Use of Artwork Sample Clauses

Use of Artwork. Grantee hereby grants to the City of Saratoga and its authorized agents and employees in perpetuity the right to use artwork described above (hereafter, the “Artwork”), the rights to all copyrights in the Artwork, and the right to enhance and modify and photograph and otherwise reproduce the Artwork. Grantee represents that the Artwork is Grantee’s original artwork. Except as stated in this agreement, Grantee hereby waives any and all rights to compensation for the Artwork.

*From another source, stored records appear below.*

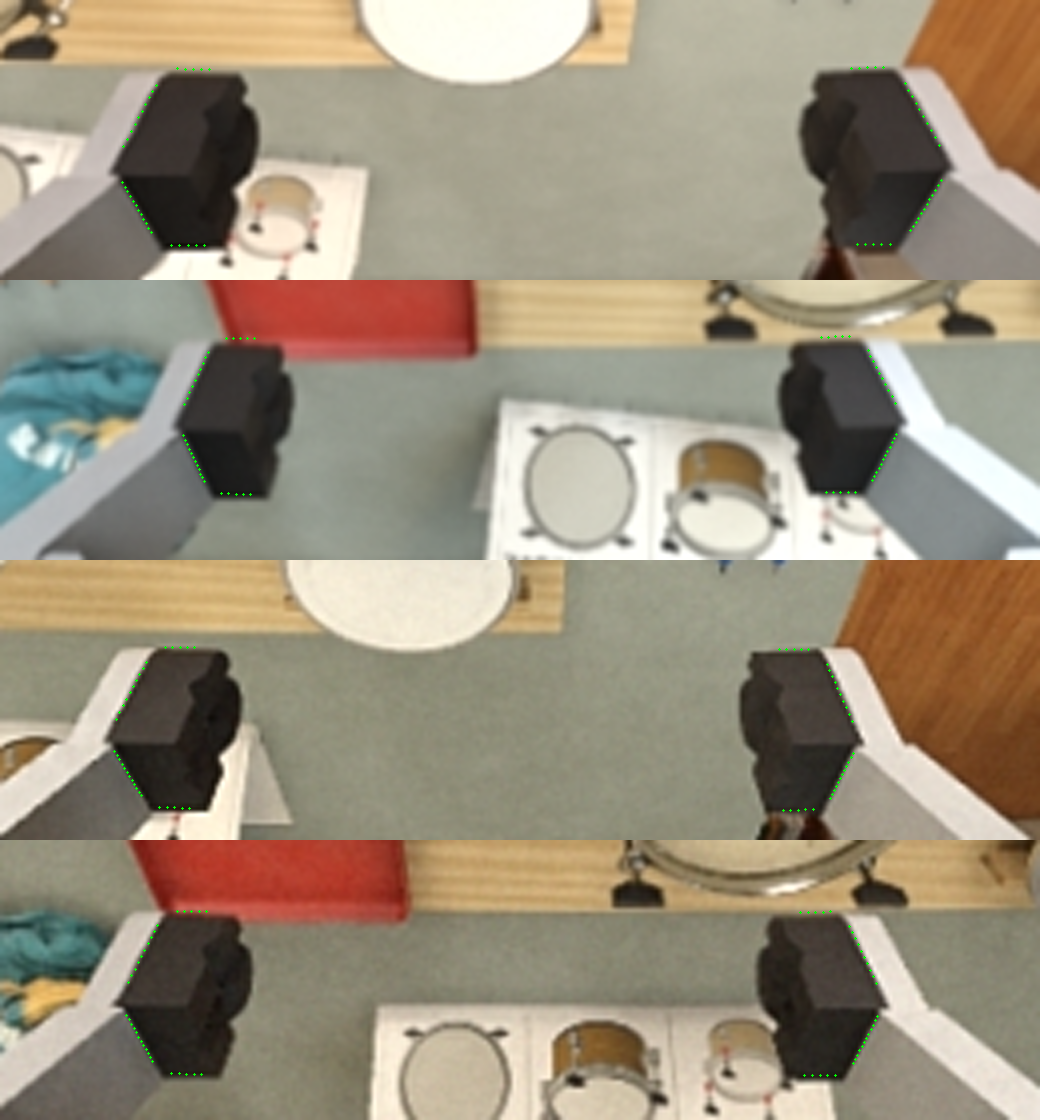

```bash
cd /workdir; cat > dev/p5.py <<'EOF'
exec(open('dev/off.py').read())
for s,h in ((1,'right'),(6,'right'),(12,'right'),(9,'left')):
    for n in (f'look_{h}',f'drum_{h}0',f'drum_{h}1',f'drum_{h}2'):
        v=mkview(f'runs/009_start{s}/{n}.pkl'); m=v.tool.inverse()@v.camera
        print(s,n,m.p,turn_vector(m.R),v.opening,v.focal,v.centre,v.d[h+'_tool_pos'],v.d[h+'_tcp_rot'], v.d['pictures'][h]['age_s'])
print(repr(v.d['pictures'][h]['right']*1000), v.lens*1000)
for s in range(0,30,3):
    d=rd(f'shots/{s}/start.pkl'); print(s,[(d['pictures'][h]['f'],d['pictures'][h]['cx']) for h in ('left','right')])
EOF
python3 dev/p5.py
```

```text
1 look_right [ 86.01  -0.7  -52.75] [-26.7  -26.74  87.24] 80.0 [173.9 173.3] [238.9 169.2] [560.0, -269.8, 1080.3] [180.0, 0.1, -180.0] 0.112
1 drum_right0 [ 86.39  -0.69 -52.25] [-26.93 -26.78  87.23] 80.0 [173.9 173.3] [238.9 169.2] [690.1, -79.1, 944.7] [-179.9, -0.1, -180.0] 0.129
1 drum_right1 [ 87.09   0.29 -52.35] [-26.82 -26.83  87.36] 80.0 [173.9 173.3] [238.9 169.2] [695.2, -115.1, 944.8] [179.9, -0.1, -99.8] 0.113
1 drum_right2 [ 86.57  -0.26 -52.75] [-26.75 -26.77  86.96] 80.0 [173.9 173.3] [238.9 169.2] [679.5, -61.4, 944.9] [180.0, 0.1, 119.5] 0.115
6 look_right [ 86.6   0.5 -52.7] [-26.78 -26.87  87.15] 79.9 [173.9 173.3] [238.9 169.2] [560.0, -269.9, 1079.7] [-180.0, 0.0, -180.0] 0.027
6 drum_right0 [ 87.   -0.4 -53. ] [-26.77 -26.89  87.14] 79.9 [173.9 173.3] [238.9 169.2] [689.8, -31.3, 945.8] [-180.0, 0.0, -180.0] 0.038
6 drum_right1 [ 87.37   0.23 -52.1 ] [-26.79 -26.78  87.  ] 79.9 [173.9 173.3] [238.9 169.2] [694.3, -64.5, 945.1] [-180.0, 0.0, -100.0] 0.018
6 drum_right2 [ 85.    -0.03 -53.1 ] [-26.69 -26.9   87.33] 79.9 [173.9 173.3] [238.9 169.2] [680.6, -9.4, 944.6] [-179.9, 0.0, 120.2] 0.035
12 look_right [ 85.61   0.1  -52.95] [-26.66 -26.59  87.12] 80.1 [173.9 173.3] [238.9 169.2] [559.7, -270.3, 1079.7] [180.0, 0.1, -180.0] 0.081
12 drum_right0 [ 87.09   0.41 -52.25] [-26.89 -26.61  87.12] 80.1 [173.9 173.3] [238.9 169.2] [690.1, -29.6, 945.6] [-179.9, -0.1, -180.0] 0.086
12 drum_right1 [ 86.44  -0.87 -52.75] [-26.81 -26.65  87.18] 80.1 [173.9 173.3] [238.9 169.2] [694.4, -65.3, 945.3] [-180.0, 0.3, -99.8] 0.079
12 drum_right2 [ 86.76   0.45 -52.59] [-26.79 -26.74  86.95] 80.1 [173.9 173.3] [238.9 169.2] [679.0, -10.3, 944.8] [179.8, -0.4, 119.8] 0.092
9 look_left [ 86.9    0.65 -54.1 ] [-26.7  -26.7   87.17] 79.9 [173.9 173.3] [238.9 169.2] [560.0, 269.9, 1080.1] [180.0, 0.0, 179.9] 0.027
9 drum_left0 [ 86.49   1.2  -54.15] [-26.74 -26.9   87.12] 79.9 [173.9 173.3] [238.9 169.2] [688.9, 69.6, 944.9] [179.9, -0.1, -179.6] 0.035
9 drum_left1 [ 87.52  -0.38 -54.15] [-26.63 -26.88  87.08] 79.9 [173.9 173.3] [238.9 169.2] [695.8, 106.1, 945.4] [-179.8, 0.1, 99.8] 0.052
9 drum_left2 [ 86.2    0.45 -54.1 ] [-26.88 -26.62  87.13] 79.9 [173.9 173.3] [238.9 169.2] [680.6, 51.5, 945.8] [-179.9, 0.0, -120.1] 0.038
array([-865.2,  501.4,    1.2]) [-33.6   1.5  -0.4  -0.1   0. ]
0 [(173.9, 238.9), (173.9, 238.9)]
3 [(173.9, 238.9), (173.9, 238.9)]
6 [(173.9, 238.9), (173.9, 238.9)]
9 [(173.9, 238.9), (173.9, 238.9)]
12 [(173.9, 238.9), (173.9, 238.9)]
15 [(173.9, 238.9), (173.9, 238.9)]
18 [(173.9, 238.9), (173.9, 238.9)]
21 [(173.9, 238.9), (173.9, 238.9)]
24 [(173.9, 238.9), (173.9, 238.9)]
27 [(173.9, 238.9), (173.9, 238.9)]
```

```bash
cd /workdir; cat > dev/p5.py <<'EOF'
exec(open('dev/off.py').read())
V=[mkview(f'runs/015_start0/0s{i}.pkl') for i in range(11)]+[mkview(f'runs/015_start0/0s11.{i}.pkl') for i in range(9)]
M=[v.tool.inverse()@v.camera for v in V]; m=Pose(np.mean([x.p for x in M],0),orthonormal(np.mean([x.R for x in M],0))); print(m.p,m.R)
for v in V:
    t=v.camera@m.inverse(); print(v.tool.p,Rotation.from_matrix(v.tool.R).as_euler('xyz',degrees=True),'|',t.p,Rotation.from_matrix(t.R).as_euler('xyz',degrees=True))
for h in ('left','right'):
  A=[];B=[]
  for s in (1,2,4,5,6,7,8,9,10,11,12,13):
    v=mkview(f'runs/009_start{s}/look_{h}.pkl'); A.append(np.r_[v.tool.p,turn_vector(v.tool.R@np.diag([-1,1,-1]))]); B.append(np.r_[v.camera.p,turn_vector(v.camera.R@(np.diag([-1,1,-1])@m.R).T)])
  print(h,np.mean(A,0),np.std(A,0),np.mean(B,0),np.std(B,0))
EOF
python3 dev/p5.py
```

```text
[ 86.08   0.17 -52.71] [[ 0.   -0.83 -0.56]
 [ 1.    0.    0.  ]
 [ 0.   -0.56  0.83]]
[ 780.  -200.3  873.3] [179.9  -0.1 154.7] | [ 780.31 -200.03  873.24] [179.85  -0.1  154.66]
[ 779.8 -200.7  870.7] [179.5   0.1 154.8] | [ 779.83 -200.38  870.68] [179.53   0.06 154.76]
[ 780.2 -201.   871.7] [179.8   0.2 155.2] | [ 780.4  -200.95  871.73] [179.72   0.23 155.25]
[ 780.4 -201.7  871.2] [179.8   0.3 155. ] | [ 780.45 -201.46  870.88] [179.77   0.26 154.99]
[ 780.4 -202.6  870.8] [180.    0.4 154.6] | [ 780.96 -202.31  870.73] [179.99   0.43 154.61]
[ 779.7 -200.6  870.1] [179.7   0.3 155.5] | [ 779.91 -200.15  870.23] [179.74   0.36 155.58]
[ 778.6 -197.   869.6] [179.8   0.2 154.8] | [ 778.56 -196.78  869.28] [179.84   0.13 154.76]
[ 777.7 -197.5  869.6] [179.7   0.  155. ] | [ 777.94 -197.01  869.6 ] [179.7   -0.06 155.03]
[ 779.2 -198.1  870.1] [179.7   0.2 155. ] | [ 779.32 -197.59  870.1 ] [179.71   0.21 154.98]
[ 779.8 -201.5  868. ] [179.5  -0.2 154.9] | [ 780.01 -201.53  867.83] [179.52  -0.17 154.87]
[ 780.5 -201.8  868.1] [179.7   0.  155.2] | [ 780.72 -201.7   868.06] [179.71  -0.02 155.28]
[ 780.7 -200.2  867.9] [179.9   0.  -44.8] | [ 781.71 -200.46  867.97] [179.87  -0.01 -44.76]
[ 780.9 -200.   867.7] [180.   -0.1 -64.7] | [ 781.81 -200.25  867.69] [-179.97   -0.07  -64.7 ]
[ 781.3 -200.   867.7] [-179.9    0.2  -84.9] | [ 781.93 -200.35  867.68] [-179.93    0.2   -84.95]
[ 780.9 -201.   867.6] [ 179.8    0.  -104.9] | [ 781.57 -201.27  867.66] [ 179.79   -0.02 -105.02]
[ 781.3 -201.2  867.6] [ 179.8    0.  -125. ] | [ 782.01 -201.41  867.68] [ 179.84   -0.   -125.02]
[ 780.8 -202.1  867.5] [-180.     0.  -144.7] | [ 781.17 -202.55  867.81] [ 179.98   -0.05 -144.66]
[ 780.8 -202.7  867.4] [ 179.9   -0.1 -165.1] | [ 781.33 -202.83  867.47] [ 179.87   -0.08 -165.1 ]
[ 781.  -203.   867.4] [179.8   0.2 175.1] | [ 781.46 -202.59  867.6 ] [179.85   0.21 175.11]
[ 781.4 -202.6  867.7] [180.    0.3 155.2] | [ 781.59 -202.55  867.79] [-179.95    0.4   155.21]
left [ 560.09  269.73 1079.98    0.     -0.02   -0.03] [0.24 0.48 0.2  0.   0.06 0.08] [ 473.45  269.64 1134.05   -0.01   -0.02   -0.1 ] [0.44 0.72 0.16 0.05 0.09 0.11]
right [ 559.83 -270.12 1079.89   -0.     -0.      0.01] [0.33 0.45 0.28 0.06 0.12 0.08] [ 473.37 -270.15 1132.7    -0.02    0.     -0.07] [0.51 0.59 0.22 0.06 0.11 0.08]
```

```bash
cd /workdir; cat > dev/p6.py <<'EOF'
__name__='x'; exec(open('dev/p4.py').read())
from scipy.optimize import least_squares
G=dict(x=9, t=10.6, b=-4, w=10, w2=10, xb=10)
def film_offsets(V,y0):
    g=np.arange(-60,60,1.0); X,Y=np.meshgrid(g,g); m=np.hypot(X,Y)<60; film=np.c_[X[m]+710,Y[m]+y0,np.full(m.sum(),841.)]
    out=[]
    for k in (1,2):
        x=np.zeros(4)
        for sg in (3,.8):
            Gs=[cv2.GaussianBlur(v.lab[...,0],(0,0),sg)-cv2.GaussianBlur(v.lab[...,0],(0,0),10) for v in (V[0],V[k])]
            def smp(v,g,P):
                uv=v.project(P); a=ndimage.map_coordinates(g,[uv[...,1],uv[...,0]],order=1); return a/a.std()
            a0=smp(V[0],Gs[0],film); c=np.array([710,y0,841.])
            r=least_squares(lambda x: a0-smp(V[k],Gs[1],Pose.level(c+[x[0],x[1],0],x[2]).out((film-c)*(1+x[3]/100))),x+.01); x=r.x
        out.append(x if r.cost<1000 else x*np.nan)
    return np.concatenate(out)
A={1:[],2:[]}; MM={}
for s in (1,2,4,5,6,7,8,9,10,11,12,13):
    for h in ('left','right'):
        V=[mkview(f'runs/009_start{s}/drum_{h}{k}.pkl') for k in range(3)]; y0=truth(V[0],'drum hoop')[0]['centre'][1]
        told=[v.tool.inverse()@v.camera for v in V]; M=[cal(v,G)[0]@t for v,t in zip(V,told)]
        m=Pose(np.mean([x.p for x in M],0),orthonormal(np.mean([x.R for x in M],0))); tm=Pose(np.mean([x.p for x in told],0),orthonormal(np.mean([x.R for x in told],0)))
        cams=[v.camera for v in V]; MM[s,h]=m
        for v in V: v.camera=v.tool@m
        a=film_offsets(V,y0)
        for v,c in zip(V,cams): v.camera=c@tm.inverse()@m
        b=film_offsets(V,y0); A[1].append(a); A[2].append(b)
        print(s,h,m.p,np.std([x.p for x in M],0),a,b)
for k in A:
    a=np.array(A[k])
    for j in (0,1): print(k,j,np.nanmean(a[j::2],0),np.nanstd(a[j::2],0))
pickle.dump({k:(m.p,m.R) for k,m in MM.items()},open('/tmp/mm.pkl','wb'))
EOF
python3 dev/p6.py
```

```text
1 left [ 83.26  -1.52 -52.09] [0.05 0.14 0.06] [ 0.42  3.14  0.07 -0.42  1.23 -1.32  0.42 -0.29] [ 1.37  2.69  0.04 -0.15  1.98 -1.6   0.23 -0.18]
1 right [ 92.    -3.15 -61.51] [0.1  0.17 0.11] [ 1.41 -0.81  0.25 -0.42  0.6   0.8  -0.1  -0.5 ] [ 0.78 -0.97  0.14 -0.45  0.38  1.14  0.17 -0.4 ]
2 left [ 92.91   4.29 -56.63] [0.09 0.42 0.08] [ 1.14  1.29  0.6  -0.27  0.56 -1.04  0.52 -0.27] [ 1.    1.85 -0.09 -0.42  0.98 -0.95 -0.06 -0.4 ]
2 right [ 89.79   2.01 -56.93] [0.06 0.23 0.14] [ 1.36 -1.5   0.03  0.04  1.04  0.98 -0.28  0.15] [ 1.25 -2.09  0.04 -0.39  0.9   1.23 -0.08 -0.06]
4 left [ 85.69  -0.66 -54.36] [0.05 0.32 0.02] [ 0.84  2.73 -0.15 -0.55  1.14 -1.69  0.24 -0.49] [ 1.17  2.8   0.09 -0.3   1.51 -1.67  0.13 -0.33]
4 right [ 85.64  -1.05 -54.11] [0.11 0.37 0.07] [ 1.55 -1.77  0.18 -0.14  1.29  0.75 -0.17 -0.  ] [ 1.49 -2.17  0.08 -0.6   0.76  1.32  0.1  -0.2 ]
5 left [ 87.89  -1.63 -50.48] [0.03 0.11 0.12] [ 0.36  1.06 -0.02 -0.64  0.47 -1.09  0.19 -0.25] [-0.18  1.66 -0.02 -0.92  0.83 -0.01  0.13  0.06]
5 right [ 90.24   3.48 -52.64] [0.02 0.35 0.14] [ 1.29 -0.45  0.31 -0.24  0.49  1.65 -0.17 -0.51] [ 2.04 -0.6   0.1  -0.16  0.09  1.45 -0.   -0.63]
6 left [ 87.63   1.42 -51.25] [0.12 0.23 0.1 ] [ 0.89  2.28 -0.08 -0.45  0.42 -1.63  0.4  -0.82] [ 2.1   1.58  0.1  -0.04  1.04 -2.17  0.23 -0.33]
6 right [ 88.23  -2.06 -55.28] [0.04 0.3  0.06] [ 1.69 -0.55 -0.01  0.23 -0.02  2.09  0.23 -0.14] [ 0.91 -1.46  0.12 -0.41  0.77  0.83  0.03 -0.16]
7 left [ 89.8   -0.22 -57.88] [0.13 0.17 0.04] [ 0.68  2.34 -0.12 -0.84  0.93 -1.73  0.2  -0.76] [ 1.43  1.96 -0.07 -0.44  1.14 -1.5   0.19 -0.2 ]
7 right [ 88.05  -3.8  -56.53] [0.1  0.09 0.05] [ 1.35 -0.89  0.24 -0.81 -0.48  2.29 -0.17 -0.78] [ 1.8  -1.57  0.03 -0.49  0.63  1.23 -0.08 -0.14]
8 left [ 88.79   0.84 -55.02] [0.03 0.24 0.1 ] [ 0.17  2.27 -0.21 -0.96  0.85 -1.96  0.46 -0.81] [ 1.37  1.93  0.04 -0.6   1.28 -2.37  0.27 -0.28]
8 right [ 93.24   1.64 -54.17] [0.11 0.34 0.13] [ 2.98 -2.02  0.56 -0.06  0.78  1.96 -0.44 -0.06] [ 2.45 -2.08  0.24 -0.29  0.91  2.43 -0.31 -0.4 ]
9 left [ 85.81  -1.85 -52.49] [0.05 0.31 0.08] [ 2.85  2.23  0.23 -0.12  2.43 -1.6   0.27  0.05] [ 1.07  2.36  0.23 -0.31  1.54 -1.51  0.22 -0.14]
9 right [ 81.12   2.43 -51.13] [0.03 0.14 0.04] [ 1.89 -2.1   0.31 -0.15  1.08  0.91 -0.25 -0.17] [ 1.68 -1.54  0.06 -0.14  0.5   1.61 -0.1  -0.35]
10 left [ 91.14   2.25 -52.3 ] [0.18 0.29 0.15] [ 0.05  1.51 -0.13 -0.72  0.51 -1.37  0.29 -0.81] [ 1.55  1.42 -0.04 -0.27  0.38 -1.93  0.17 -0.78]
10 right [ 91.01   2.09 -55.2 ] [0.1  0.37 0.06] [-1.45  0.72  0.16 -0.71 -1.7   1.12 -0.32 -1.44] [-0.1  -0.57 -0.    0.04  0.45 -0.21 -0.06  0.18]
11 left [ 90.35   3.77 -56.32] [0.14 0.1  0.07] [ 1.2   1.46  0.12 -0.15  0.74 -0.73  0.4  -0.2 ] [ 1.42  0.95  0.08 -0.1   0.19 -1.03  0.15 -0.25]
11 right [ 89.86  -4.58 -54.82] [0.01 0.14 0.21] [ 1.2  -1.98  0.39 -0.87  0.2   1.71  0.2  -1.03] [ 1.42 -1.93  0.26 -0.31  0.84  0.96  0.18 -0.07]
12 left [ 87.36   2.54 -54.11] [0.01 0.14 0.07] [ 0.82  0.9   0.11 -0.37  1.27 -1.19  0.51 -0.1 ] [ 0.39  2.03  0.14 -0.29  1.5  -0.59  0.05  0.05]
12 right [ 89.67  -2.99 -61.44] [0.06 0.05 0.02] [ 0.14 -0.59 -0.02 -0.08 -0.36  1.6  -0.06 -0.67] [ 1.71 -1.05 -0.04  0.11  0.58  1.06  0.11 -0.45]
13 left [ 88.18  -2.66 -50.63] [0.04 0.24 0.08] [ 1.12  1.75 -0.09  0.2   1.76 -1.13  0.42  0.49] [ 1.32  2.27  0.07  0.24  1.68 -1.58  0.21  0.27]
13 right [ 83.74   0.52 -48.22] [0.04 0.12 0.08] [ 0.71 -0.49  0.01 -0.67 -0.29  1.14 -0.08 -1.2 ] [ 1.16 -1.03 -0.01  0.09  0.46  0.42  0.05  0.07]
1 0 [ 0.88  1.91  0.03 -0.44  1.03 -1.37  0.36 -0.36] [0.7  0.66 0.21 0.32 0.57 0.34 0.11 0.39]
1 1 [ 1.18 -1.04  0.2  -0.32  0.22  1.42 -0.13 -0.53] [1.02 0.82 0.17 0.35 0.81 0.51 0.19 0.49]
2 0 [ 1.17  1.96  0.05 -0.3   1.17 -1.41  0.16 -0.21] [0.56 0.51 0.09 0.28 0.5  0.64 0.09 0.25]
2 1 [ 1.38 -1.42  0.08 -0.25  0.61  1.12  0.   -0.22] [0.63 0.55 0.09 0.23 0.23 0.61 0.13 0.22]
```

Grantee understands that as the Artwork will be applied to a utility box, it may be altered from its original design or removed in the future for any reason, and Grantee further agrees that the City of Saratoga shall have no duty, obligation, or liability to restore the Artwork if it is defaced or painted over. Grantee authorizes the City of Saratoga to use Grantee’s name in conjunction with the Artwork. The City of Saratoga is not responsible for any third party infringement of any copyright to the Artwork held by Grantee and is not responsible for protecting the intellectual property rights of Grantee. In the event that the City’s use of the Artwork creates trademark, service xxxx or trade dress rights in connection with the Artwork, City shall have an exclusive and irrevocable right in such trademark, service xxxx, or trade dress.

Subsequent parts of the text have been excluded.